Mieux vaut tard que jamais, certes.
Mais la question qui se pose est de savoir si l'on peut vraiment
s'en remettre, pour sortir de cette crise, à ceux qui ont
conduit notre civilisation, avec tant d'efficacité, de cynisme
et de suffisance, droit dans le mur. C'est une question importante,
car, si elle n'est pas résolue, les opinions publiques risqueraient
fort, sitôt le désenchantement et la récession
installés et, comme toujours en pareil cas, de se mettre
en recherche d'hommes providentiels. Il ne faut jamais oublier qu'après
la crise boursière de 1929 sont venus 1933 et la tragique
ascension d'un Hitler. Chacun sait qu'en Europe même, certains
s'essaient déjà aux gestes expéditifs qui pourraient
rassembler les foules déboussolées.
Pour éviter la répétition d'un tel drame,
il faut prendre conscience de l'ampleur des dégâts
et des diverses tâches de reconstruction qui s'imposent. Car
le libéralisme financier dérégulé n'a
pas fait que saper les bases de la finance et de l'économie
marchande mondiale. Loin s'en faut : ce sont toutes les grandes
économies humaines qui sont atteintes.
Elles sont en effet articulées entre elles, de sorte que
certains changements essentiels dans l'économie marchande
(la dérégulation) entraînent des effets substantiels
dans l'économie politique, l'obsolescence du gouvernement
et l'apparition de la gouvernance, issue de la corporate gouvernance,
aussi appelée "dictature des actionnaires". Mais
ce n'est pas tout, puisque ce dernier aspect ne peut que provoquer
des mutations dans l'économie symbolique (disparition de
l'autorité du pacte social et apparition de nouvelles formes
de lien social comme les groupes dits "égo-grégaires",
qui se caractérisent par l'exhibition conflictuelle et souvent
spectaculaire d'égoïsmes en recherche de satisfactions
consommatoires). En outre, ces mutations dans la culture affectent
nos façons de parler, autrement dit l'économie sémiotique
(par l'apparition d'une novlangue libérale marquée
par des transformations de la grammaire et des altérations
sémantiques où, par exemple, toute forme d'autorité,
même laïque, est bannie).
Enfin, ces transformations peuvent atteindre une économie
qui semble a priori rétive à toute soumission aux
lois de l'économie marchande : l'économie psychique,
avec une sortie du cadre freudien classique de la névrose
et une entrée dans un cadre postnévrotique où
la perversion, la dépression et l'addiction prédominent.
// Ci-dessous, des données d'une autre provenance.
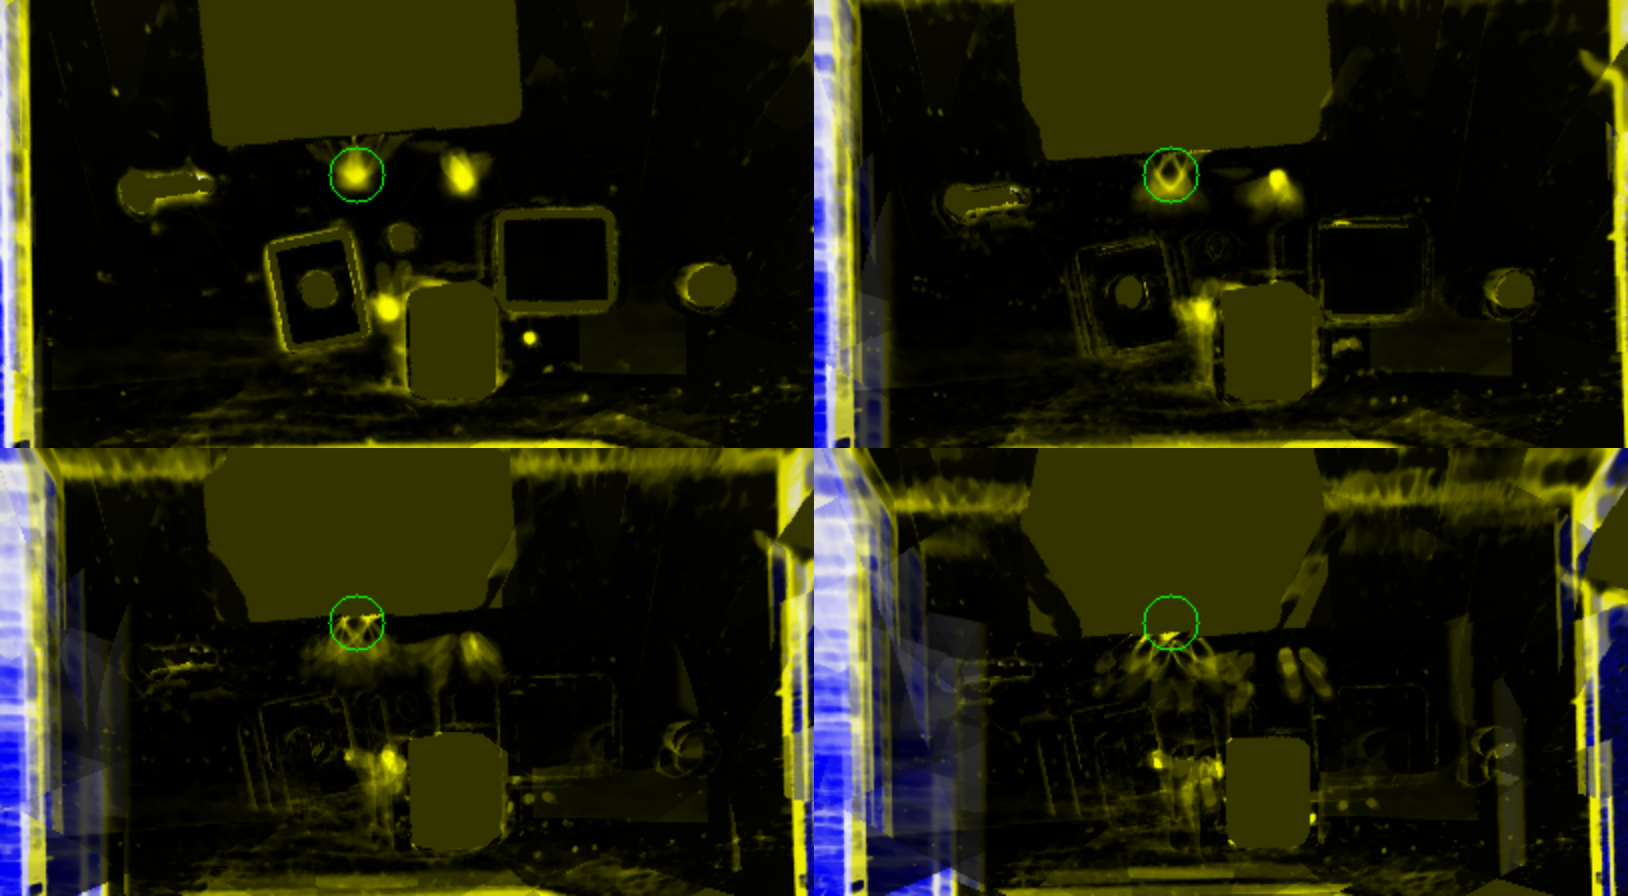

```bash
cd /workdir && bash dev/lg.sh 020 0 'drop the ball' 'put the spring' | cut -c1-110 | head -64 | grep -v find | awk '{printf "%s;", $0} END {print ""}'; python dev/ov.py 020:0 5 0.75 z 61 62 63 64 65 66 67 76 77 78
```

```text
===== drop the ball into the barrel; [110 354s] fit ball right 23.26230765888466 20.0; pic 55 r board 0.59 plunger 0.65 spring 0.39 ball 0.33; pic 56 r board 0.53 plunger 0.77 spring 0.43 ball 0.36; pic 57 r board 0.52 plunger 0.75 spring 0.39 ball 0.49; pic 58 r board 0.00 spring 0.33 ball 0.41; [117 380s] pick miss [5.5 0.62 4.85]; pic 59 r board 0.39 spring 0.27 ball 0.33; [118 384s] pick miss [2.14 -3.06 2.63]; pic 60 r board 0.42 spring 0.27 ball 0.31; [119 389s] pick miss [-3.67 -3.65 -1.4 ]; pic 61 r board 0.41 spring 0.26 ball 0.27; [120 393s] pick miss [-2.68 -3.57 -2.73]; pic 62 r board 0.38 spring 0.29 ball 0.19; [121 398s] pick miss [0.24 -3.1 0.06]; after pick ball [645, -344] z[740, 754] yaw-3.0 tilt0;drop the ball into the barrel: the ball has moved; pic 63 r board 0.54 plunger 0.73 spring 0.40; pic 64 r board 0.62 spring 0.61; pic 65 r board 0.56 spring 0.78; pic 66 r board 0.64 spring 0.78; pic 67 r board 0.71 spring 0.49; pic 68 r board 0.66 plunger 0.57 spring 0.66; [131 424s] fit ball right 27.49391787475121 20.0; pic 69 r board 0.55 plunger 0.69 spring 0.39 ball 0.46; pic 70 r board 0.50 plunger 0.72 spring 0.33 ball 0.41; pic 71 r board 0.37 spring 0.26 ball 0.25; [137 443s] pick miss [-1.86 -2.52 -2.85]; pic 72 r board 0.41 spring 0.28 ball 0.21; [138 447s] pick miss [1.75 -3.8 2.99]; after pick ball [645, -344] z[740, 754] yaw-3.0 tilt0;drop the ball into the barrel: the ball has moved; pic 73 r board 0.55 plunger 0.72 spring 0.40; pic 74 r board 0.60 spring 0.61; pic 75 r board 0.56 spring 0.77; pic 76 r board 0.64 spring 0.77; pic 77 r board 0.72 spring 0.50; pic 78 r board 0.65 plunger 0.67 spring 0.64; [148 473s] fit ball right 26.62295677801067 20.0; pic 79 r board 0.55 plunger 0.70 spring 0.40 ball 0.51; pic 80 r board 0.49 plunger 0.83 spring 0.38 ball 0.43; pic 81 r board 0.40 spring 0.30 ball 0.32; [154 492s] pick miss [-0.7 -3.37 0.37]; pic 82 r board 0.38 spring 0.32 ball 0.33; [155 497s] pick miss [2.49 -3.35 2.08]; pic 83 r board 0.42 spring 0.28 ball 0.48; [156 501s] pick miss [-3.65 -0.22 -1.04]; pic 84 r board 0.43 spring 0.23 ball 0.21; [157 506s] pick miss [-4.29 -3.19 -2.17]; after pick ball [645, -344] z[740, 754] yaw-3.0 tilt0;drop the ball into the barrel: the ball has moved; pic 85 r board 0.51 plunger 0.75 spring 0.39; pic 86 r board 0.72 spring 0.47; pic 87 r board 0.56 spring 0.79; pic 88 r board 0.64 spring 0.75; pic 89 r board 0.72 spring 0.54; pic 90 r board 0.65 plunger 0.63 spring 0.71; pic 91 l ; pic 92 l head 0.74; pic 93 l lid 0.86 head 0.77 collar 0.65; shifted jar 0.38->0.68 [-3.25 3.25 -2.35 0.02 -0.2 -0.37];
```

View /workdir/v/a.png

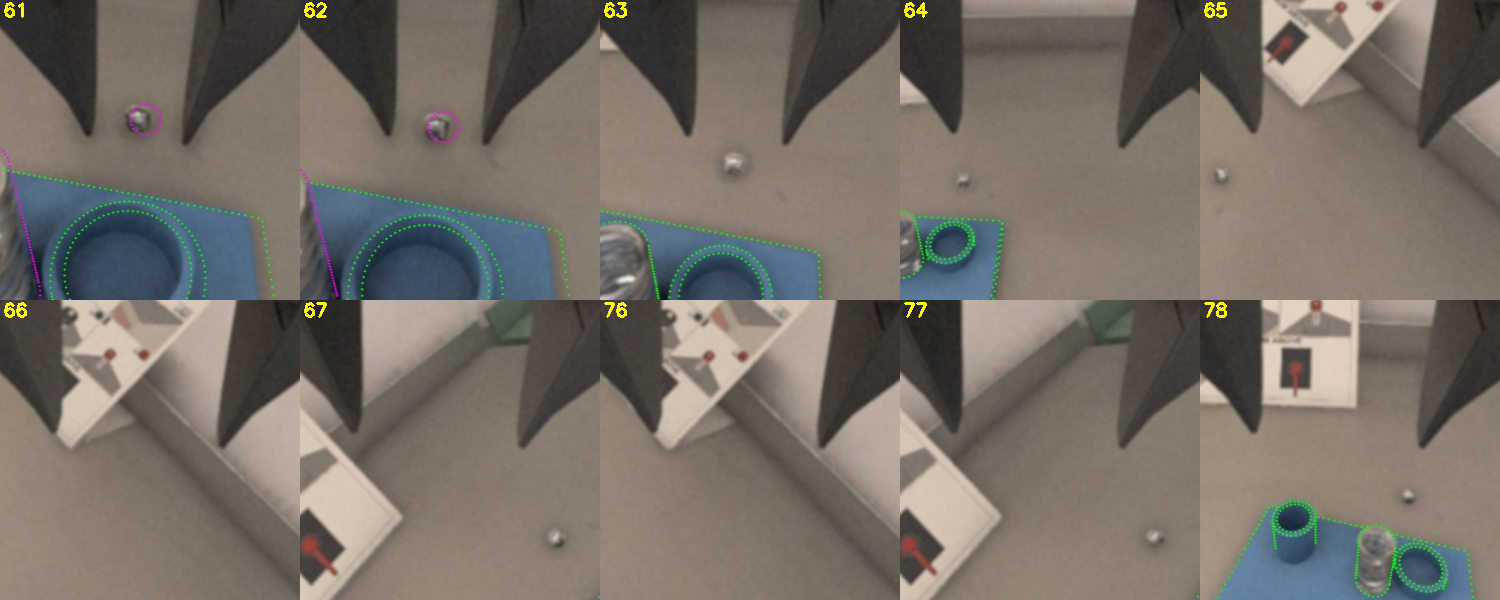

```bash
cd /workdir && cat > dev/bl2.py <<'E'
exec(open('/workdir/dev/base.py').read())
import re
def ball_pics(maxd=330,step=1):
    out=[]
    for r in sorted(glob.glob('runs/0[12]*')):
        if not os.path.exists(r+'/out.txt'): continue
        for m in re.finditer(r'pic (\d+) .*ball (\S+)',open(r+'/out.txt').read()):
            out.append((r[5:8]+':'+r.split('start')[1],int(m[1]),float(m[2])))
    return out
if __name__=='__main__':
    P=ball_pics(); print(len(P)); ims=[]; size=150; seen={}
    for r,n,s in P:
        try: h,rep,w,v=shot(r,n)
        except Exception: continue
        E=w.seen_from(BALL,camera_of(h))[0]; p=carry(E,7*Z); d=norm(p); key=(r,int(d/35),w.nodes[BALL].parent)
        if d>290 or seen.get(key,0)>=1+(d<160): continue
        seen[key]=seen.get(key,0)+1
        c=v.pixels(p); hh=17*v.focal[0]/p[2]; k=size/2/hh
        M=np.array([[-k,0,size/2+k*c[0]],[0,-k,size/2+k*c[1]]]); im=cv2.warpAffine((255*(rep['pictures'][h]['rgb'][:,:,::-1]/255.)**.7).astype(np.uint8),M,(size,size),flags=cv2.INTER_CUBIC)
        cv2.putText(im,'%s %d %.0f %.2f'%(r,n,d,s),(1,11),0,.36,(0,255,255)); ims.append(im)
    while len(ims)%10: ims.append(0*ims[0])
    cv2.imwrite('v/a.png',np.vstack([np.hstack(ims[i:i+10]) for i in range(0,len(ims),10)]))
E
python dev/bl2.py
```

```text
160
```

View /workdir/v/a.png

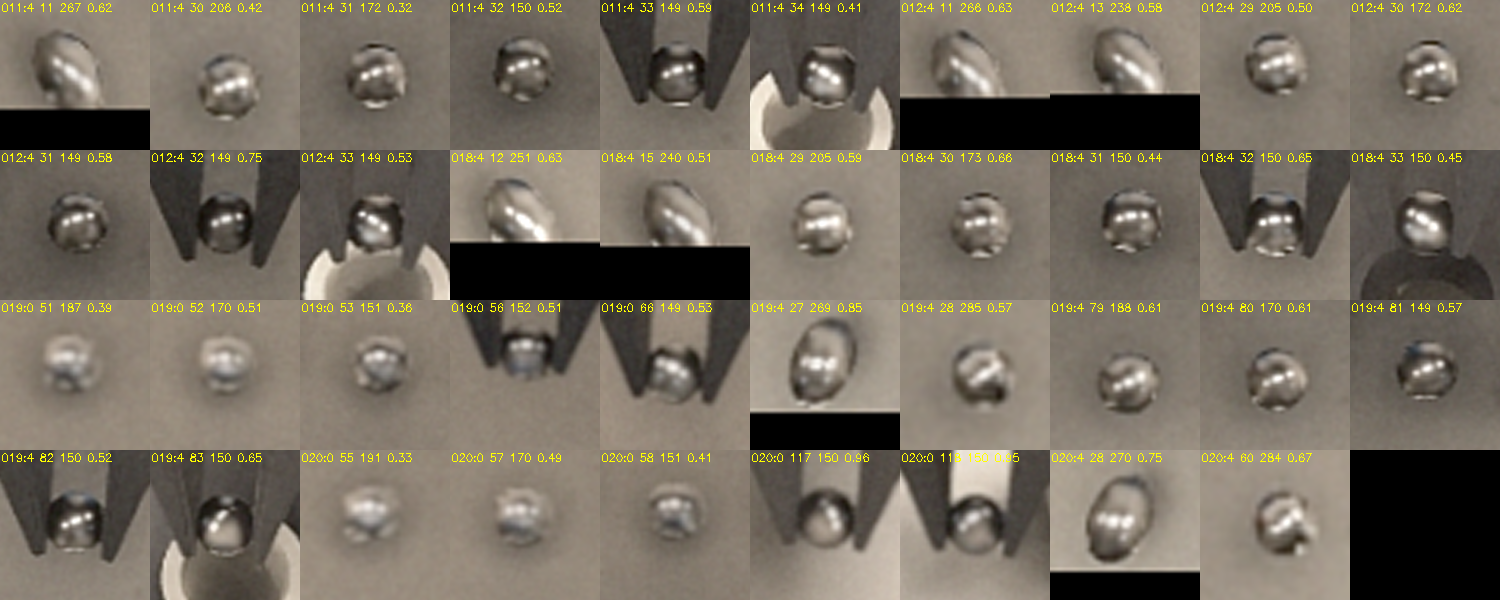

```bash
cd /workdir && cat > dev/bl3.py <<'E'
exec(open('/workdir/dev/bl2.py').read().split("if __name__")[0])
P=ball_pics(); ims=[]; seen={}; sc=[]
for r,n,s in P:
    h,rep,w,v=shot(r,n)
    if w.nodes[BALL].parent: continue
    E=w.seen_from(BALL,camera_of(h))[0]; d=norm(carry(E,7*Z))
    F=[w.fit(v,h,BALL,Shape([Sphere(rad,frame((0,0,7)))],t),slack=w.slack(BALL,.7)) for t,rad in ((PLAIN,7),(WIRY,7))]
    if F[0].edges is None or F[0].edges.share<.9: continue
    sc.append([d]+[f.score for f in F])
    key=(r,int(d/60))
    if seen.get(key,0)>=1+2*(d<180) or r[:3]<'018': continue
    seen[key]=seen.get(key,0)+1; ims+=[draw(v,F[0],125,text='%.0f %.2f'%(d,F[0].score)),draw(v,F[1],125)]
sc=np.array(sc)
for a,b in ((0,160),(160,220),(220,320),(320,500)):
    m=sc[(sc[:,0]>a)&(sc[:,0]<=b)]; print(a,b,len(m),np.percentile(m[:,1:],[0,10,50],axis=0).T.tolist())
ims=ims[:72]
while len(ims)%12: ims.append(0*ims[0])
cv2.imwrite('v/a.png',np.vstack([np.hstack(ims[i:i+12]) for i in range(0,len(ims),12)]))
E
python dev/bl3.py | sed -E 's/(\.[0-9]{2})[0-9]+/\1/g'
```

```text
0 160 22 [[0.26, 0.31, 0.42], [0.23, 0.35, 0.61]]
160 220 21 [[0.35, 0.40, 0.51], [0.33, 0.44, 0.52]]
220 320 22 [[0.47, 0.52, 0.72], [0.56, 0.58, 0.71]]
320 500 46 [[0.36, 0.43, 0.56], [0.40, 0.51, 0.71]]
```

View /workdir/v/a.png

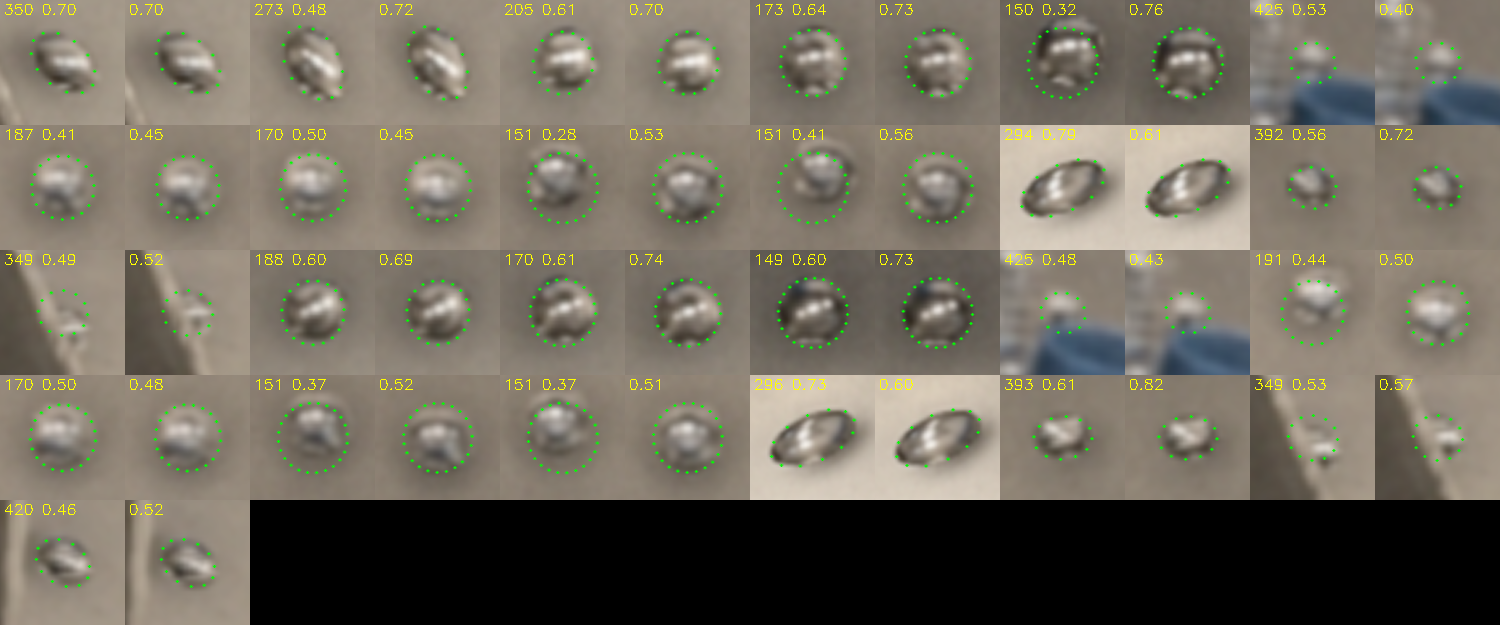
On dispose d'un concept susceptible de décrire cette propagation
d'une économie à l'autre : la transduction, terme
issu des travaux produits dans les années 1960 par le philosophe
Gilbert Simondon. Lors d'une propagation transductive, chaque région
constituée sert à la région suivante de principe,
de modèle et d'amorce, si bien qu'une modification peut s'étendre
progressivement et qu'une mutation générale peut apparaître
après s'être propagée de proche en proche. Aujourd'hui,
ce sont donc toutes nos économies, celles dans lesquelles
nous vivons, qui sont malades. La conséquence est inéluctable
: notre génération a été "salopée"
par le marché et celle de nos enfants risque fort de l'être
plus encore si nous n'intervenons pas, nous en avons déjà
des signes inquiétants.
Le tableau ne sera complet que si l'on ajoute à ces économies
celle qui les englobe toutes : l'économie du vivant. Elle
est très malade aussi. Elle est en effet victime d'une contradiction
majeure entre le capitalisme, qui vise la production infinie de
la richesse, et la finitude des ressources vitales qu'offre la Terre.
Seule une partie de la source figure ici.